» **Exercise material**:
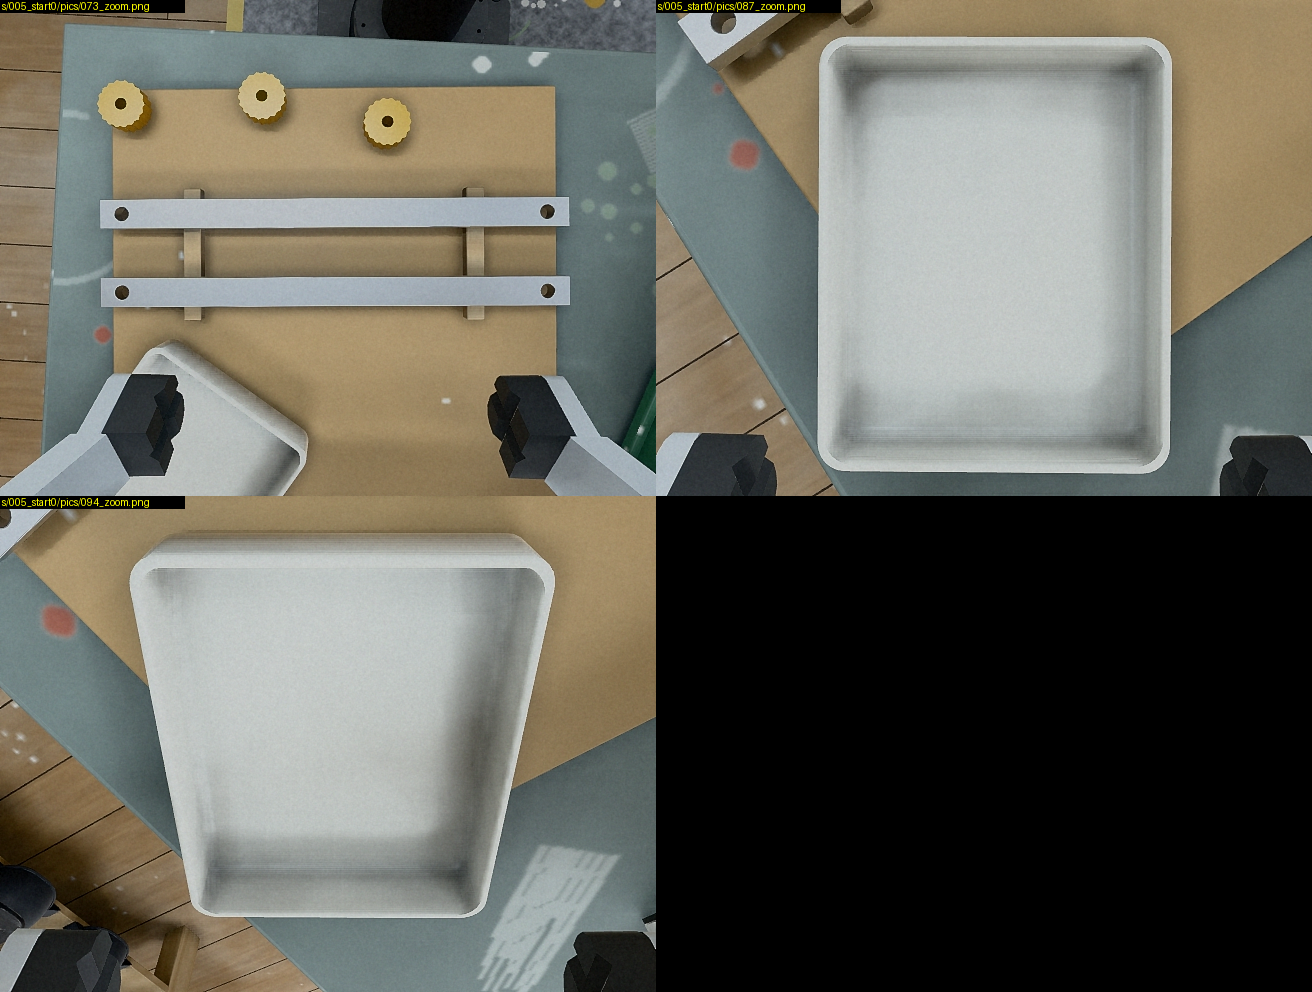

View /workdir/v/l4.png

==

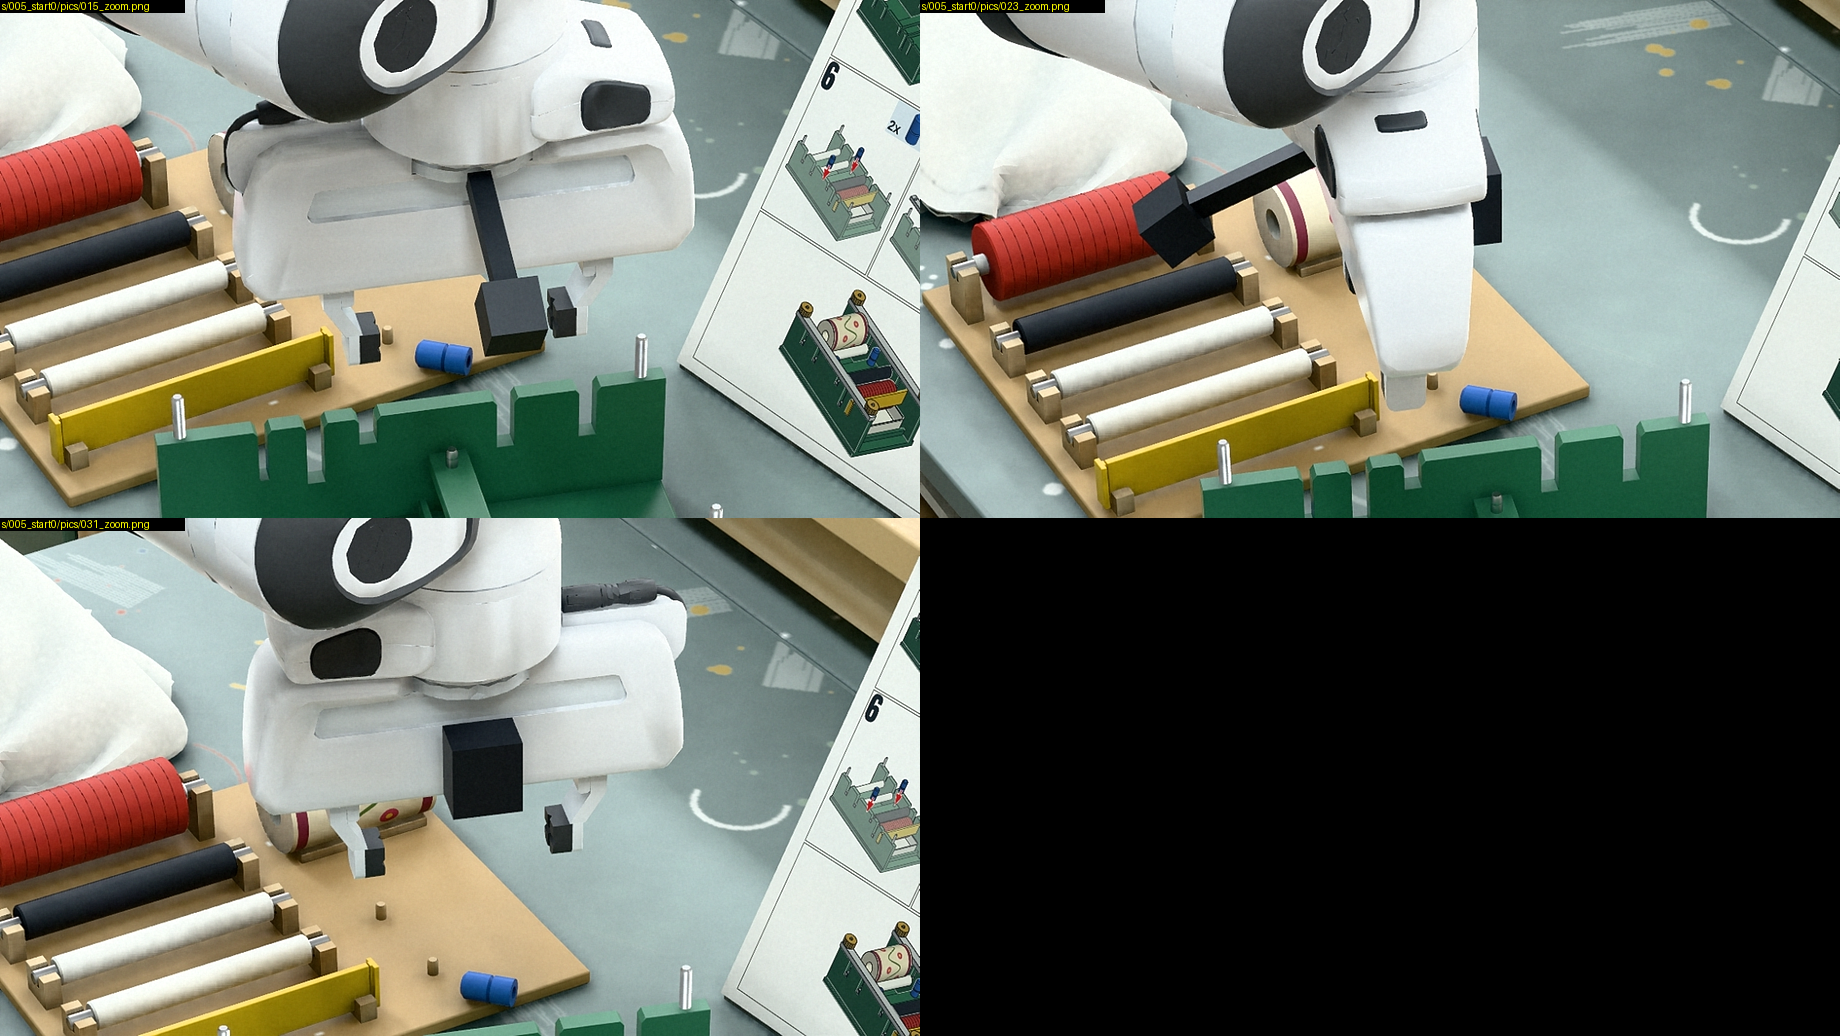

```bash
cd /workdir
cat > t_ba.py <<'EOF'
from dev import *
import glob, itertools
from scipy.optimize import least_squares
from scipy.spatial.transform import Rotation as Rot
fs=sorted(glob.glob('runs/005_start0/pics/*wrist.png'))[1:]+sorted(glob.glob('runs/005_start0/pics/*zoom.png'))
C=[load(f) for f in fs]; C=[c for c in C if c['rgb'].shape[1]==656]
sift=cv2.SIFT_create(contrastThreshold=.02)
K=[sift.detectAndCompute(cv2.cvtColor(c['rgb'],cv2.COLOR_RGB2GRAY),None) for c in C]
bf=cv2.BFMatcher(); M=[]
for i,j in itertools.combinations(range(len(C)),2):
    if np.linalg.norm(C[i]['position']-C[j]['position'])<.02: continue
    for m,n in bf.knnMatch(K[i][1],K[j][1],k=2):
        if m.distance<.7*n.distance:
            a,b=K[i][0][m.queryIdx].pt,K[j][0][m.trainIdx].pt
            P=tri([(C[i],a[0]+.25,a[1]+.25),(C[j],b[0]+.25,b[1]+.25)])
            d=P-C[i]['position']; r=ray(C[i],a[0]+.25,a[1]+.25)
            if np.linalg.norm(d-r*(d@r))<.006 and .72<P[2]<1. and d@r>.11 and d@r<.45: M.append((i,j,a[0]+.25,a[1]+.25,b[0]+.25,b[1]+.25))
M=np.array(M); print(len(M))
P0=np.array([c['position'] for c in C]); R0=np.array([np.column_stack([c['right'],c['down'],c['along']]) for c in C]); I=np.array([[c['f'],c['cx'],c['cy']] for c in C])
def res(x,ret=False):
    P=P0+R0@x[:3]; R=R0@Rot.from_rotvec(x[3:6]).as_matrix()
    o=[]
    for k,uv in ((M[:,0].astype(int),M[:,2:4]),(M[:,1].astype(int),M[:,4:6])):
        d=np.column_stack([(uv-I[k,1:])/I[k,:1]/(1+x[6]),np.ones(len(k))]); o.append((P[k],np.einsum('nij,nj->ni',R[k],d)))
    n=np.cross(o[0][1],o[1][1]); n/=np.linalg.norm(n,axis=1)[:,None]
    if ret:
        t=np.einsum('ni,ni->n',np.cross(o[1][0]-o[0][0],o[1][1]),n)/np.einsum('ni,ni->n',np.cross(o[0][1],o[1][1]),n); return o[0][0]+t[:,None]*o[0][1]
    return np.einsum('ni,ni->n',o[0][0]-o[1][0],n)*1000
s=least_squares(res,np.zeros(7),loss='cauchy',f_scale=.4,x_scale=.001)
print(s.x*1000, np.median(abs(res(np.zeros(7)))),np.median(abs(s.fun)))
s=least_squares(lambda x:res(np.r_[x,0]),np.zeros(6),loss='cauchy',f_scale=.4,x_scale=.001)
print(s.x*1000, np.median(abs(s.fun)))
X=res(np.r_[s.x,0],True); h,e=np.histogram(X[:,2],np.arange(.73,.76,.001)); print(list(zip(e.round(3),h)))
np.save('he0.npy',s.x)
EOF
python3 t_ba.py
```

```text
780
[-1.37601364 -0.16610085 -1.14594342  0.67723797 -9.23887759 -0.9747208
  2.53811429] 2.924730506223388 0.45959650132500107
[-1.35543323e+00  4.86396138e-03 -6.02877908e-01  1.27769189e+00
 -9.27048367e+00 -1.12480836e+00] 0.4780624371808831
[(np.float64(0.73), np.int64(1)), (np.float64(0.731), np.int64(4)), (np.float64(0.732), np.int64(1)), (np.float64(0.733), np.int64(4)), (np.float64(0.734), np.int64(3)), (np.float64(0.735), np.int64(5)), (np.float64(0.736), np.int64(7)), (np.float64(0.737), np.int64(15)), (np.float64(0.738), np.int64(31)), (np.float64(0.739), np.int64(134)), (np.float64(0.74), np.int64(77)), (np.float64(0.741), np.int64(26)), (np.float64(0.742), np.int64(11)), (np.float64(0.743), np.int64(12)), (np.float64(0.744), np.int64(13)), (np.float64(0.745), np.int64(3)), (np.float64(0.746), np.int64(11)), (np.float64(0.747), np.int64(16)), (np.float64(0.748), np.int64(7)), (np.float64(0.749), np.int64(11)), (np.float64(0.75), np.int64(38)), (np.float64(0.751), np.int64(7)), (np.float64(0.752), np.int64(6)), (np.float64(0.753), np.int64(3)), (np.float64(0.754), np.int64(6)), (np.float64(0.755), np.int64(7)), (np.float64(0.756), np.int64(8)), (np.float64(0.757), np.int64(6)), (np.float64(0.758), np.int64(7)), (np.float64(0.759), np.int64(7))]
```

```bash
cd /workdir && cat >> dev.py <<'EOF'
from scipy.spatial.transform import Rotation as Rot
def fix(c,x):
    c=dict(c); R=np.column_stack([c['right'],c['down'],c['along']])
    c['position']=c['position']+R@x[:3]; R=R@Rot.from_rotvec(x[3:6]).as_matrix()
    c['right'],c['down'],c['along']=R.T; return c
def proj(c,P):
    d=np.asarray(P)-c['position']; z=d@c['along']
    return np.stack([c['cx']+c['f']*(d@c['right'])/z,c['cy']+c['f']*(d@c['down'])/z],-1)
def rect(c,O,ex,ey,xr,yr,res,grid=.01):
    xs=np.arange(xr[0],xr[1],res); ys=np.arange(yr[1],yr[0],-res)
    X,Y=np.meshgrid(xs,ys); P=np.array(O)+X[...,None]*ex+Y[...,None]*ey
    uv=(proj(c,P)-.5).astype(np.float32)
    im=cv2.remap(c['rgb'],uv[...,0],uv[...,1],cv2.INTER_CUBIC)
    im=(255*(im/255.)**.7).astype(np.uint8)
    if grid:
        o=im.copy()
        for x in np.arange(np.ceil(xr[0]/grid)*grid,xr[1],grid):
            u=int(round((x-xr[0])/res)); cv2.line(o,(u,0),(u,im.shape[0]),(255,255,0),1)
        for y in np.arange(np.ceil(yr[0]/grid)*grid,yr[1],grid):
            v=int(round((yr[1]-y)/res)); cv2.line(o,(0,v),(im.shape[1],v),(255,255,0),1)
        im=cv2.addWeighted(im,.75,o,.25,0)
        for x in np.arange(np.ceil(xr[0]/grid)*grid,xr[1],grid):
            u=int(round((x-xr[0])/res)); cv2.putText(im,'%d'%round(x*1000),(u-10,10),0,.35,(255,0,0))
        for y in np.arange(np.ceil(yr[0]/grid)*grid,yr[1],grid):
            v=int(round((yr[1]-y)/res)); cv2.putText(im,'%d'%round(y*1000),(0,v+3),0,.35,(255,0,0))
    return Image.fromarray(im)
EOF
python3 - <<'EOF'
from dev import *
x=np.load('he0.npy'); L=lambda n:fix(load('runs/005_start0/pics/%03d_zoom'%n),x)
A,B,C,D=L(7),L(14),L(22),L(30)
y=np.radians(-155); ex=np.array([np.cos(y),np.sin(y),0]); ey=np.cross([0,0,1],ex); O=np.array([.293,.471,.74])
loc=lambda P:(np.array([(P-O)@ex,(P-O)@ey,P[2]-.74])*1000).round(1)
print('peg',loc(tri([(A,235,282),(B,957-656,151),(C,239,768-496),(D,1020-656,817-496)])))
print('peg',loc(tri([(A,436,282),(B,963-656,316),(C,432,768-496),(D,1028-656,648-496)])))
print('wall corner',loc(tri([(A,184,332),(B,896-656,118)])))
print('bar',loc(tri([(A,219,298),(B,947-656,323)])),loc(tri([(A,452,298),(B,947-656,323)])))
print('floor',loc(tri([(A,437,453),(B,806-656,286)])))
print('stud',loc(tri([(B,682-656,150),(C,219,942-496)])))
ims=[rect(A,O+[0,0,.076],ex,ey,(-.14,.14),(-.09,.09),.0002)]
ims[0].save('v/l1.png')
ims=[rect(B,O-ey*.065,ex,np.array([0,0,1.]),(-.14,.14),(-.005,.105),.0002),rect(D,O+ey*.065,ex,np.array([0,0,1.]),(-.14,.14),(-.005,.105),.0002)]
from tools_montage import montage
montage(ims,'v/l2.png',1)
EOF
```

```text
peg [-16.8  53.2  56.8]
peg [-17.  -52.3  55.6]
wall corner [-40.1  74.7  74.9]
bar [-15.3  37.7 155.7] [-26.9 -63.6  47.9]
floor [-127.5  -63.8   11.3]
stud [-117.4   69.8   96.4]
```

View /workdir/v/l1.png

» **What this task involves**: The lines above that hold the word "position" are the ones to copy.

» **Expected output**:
    if np.linalg.norm(C[i]['position']-C[j]['position'])<.02: continue
            d=P-C[i]['position']; r=ray(C[i],a[0]+.25,a[1]+.25)
P0=np.array([c['position'] for c in C]); R0=np.array([np.column_stack([c['right'],c['down'],c['along']]) for c in C]); I=np.array([[c['f'],c['cx'],c['cy']] for c in C])
    c['position']=c['position']+R@x[:3]; R=R@Rot.from_rotvec(x[3:6]).as_matrix()
    d=np.asarray(P)-c['position']; z=d@c['along']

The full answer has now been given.